Physics, asked by shakirminhas124, 11 months ago

why it is not possible to find the drift velocity of electron by timing their travel along the conductor ​

Answers

Answered by BiswaShresikha
1

Answer:

Why is it not possible

Who claims that it’s not?

If by “conductor” you meant “a metal wire,” then no, it’s not possible to localize a single QM entity such as an electron.

For that matter, it’s not easy to measure wind speed by tracking individual nitrogen molecules! A single air molecule wanders randomly at several hundred MPH whether wind is blowing or not. The “wind speed” is a global drift of all molecules. To measure wind, we let it carry marker-particles along (smoke, or soap bubbles.) Or, let it deflect a macro object. If not, then you’d have to somehow remove the enormous random-walk from a single tracked molecule, and only detect the tiny long-term average wind.

Electrons act like that: the individuals have crazy QM effects, but two electrons have less, and a billion mobile electrons together act like a fluid; like a macroscopic object with measurable position and velocity.

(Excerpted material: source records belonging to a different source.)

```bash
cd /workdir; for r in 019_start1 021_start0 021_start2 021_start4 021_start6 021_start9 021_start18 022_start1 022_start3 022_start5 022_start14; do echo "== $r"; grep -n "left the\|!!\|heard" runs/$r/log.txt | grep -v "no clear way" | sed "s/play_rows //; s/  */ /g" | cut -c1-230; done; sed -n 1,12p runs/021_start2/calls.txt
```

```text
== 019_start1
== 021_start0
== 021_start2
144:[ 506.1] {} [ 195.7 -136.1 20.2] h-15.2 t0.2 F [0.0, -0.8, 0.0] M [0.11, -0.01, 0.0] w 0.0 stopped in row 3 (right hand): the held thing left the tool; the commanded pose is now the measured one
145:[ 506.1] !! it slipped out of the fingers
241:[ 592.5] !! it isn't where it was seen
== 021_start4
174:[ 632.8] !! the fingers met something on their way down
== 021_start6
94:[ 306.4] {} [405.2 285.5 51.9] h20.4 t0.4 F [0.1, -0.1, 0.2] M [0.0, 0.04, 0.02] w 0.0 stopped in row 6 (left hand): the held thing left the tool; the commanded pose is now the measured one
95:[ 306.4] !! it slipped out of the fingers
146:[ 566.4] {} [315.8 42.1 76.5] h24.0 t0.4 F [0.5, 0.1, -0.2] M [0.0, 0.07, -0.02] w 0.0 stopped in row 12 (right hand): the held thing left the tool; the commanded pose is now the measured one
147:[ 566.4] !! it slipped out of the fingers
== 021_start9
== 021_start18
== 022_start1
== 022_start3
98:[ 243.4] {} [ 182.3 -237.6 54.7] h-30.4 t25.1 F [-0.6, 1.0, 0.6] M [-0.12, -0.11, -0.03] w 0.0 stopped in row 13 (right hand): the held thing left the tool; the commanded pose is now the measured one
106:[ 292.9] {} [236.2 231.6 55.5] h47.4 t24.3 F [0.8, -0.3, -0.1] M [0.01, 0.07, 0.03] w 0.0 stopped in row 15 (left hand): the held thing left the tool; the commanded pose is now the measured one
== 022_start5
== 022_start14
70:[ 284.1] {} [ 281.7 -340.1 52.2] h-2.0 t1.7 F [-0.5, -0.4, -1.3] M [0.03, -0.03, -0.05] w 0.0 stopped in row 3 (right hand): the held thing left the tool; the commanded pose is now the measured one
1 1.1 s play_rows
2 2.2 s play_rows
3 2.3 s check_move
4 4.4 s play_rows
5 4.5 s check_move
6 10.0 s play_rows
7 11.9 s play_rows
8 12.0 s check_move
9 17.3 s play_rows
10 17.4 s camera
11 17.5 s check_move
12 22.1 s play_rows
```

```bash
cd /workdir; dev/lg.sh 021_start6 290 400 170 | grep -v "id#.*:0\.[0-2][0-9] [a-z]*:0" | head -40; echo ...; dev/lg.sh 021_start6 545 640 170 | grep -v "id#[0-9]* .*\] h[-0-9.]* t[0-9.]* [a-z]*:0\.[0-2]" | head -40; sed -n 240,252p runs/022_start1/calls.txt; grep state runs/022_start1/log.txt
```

The easy way to measure electron drift-velocity is to make them visible. Meiners shows how to do this in his multi-volume compendium of physics lecture demonstrations (ref PIRA physics demo 5M10.30) . A transparent salt crystal is heated, while metal tabs are clamped to the ends. If high-voltage is applied, the metal tabs will inject mobile electrons, and these create *color centers* which drift along as electric current. IIRC a crystal of NaCl produces dark gray color from the negative terminal. During the electric current, a “dark wave” progresses across the crystal. Reverse the drive voltage, and the wave reverses direction. We’re seeing the electron-cloud and its drift velocity. Use a ruler and a stopwatch to measure the speed.

But that’s a “conductor,” not a metal wire.